E’ stato presentato a Gioia Tauro presso la Sala Conferenze dell’Associazione Pensionati, presieduta dal cav. Natal Zucco il volume del prof. Rocco Giuseppe Tassone dal titolo:
“Rocco Giuseppe Tassone: Poeta esistenzialista, 50 anni di poesia”.
Ha aperto l’evento il cav. Zucco, che dopo aver dato il benvenuto ai presenti, si è soffermato
sull’importanza dell’opera in cui il prof. Tassone narra la sua vita, dalla nascita sino ai giorni nostri, raccontando il suo amore per la poesia ed elencando gli innumerevoli riconoscimenti
ottenuti in campo nazionale ed internazionale.
Subito dopo, si sono susseguiti gli interventi della presidente dell’A.D.I.C prof.ssa Cettina Tripodi e del Presidente dell’Associazione Novecento Antonino Catananti Teramo, i quali si sono soffermati sull’importanza della poesia, sottolineando che la poesia è respiro dell’anima ed oggi più che mai c’è bisogno di poesia.
A seguire la giornalista-scrittrice Caterina Sorbara ha presentato l’autore:
Rocco Giuseppe Tassone poeta, storico, saggista italiano, che ha pubblicato oltre 55 volumi tra cui un vocabolario del dialetto calabrese ed è considerato il massimo esponente vivente di glottologia ed etnografia religiosa calabrese.
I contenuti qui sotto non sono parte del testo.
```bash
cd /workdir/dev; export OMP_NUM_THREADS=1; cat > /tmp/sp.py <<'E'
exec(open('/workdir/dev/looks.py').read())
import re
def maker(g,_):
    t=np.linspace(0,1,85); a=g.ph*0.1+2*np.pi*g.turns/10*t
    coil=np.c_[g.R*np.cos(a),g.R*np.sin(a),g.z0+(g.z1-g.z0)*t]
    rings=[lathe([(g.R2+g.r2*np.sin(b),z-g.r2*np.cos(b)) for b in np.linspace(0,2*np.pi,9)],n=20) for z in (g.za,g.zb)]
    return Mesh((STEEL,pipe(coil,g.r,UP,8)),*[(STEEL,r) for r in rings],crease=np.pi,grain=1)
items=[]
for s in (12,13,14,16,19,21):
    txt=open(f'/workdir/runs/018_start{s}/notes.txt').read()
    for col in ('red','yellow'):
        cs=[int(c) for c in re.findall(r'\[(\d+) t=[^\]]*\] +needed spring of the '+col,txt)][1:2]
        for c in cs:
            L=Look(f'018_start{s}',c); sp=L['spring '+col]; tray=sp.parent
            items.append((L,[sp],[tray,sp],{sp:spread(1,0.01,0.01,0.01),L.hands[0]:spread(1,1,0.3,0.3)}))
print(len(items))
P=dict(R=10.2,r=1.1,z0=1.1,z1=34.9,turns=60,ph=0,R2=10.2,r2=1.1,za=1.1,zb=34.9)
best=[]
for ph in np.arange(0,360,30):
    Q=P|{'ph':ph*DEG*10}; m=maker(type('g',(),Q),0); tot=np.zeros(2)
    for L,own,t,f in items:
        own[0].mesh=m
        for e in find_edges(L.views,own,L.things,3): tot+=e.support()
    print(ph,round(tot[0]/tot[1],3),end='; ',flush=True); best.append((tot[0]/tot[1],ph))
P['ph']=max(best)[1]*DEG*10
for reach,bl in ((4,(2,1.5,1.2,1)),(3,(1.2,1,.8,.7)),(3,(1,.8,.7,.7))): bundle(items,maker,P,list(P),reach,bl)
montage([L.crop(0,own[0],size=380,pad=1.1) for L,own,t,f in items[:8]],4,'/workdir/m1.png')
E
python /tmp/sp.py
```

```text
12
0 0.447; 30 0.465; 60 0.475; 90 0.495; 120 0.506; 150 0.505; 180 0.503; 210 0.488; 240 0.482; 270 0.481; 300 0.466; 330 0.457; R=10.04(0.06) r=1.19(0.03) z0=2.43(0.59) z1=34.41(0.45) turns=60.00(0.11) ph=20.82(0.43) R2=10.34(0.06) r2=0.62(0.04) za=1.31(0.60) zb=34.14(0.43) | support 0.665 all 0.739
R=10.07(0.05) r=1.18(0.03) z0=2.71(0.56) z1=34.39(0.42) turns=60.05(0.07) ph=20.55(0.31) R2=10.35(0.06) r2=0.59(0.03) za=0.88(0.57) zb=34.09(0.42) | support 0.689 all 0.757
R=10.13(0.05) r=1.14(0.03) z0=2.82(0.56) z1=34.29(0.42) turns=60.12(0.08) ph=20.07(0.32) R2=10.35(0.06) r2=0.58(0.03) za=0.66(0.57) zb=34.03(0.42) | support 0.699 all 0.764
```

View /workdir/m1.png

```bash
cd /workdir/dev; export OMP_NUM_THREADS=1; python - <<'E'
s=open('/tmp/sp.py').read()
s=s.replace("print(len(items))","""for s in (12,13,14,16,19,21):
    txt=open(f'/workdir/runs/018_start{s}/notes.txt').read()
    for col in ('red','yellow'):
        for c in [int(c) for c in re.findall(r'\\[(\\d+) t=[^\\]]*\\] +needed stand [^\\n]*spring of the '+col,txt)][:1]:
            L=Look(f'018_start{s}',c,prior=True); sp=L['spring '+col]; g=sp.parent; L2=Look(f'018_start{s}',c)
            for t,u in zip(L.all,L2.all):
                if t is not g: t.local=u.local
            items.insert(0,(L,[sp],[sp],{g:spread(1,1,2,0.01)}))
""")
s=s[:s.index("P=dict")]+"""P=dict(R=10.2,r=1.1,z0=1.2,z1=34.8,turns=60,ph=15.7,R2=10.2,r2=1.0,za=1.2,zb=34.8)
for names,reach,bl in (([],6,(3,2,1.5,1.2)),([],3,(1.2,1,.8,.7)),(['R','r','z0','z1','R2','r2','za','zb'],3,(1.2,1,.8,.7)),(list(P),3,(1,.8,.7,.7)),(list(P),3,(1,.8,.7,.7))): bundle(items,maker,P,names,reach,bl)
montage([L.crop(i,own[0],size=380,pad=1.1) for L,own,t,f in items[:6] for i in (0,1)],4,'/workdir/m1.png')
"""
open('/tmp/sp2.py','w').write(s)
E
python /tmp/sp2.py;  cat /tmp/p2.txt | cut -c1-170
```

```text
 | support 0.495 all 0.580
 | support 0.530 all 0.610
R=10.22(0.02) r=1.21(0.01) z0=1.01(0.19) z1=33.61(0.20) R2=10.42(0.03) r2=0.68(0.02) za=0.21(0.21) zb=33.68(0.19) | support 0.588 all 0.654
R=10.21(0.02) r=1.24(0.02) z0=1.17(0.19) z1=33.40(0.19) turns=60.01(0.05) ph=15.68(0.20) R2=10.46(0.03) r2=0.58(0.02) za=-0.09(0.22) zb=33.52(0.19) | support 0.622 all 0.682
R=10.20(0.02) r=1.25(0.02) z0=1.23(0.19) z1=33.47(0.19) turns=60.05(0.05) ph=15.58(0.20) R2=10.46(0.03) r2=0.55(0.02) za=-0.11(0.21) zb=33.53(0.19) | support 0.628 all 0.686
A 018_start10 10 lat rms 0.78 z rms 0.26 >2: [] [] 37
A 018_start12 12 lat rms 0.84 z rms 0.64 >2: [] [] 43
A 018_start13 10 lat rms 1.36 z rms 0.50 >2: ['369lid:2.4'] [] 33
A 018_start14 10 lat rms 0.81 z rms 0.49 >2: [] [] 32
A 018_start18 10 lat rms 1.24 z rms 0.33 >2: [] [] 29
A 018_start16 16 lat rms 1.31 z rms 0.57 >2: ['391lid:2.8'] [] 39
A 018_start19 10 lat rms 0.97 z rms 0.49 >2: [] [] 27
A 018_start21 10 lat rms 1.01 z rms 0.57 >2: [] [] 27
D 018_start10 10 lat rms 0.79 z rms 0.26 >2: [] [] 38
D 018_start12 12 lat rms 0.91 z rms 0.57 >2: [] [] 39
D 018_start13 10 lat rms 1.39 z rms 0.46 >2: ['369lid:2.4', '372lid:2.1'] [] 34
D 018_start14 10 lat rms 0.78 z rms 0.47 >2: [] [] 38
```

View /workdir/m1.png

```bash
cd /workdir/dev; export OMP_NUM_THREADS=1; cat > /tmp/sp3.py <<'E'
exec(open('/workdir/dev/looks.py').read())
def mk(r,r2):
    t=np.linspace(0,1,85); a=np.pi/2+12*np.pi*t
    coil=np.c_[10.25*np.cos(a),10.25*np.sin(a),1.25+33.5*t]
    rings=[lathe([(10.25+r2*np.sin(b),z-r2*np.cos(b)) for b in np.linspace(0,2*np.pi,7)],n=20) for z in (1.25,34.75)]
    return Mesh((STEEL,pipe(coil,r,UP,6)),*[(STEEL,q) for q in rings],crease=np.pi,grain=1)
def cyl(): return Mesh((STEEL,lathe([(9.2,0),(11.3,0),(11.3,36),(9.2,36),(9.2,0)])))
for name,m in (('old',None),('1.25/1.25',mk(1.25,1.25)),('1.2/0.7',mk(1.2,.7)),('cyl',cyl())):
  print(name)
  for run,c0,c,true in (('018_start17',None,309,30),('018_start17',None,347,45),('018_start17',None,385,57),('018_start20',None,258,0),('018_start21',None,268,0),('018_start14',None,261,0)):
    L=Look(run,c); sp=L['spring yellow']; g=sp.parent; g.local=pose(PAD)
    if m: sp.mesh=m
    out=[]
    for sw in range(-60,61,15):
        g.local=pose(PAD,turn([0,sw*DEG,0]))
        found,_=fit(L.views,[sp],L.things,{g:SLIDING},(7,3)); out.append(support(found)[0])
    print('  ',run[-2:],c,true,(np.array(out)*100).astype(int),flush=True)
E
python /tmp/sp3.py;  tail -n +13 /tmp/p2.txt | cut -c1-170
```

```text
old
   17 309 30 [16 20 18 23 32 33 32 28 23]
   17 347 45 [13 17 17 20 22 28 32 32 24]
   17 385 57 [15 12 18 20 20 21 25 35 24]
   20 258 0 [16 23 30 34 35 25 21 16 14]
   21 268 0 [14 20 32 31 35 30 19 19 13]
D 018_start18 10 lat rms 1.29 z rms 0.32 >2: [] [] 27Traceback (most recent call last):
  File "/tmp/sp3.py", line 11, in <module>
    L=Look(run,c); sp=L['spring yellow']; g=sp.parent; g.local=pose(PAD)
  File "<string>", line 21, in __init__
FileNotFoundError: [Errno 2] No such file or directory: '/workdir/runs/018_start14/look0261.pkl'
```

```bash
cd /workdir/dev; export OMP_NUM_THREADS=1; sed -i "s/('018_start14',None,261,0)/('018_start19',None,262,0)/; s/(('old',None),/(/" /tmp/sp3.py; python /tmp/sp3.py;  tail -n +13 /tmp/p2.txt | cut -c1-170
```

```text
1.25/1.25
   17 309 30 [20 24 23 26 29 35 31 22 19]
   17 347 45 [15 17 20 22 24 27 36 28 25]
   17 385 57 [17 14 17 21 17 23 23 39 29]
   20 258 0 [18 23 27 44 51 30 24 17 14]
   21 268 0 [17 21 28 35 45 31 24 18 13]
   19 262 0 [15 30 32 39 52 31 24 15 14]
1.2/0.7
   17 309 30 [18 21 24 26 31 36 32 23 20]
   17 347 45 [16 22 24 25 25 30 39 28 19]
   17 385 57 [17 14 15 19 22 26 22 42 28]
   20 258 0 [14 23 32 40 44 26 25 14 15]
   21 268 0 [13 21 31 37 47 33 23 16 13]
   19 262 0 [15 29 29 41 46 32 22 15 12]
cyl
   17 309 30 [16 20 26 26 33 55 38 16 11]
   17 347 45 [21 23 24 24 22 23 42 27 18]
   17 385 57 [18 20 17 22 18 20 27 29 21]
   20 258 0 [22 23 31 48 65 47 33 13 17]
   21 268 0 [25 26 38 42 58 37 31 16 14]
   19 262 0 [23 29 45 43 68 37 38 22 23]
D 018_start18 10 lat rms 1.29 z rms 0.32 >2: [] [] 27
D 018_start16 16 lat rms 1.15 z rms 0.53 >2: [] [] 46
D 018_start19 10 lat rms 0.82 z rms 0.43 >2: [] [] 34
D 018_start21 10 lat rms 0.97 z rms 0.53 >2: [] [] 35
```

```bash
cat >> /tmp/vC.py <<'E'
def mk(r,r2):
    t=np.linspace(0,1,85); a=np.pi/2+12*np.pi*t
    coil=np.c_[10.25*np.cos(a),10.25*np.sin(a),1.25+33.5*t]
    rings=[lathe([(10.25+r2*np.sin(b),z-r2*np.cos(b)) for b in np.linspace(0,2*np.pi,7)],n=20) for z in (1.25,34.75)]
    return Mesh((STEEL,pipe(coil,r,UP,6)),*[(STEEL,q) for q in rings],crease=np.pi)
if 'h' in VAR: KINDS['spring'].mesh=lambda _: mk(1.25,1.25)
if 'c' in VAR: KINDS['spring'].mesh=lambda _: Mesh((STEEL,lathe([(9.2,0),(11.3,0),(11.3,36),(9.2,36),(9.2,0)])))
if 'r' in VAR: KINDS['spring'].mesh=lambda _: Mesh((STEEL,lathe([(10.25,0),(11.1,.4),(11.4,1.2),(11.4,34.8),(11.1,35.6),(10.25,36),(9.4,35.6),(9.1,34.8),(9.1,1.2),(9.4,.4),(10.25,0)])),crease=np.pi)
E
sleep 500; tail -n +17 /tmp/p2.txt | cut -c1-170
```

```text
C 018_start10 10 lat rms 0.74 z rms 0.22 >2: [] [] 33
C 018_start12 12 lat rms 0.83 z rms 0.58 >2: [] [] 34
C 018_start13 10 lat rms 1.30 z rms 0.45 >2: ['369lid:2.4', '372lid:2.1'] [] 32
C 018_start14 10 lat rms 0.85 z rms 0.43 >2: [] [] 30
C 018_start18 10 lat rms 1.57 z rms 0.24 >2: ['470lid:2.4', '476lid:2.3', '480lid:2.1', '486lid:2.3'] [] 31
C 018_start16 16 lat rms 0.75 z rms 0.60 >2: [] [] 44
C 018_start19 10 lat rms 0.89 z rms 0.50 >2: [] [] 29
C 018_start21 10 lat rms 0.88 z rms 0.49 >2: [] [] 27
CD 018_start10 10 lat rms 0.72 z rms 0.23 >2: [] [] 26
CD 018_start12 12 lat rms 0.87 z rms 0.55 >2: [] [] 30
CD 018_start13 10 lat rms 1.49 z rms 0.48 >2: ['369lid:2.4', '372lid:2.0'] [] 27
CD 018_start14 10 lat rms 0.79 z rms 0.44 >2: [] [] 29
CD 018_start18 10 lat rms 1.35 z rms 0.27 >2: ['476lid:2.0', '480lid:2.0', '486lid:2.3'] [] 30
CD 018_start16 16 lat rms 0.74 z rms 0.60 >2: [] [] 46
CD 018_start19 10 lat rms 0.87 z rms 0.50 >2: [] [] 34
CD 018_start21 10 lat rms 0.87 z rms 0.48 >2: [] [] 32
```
È cavaliere della Repubblica Italiana dal 2003. Ha ricevuto premi e nomine H.C. in tutto il mondo e Presidente dell’Università Ponti con la Società e dei premi letterari Metauros e Teresa Cognetta.
La Sorbara ha poi ricordato come la bellezza sia un dono che rimanda direttamente al Creatore:
“Quando Dio creò il mondo, alla fine della sua opera pianse per la gioia.
Dalle Sue preziose lacrime nacquero la pittura, la scultura, la musica, la danza, il canto e la la poesia.
Gli artisti sono ‘scintille di Dio’ e le loro opere sono un grande dono”.
La poesia è importante perché ci insegna a sentire meglio il mondo, non solo a capirlo.
Non serve solo a essere “bella”: serve a dare forma a cose che spesso non sappiamo dire.
Attraverso la poesia il poeta dà voce alle emozioni: Rabbia, amore, paura, nostalgia e speranza.
La poesia conserva storie, identità, culture, lotte, dolori, sogni. È una forma di resistenza contro l’oblio.
In un mondo dominato dal freddo del dolore, dall’orrido della tecnologia esasperata, in cui sprofonda l’umanità dell’uomo, solo la poesia può far riscoprire le emozioni, il calore, la dolcezza e il battito del cuore perché il mondo, oggi più che mai, ha bisogno della poesia. Per riscoprire un “Nuovo Umanesimo.
Infine la Sorbara ha dialogato con l’autore ponendogli domande a cui l’autore ha risposto in modo esaustivo svelando un ‘ i suoi sentimenti e il suo amore per la poesia.
Nel corso dell’evento la prof.ssa Enza Versace ha declamato alcune poesie .
Numeroso e attento il pubblico presente, tra cui autorità civili, militari e rappresentanti e presidenti del mondo dell’associazionismo.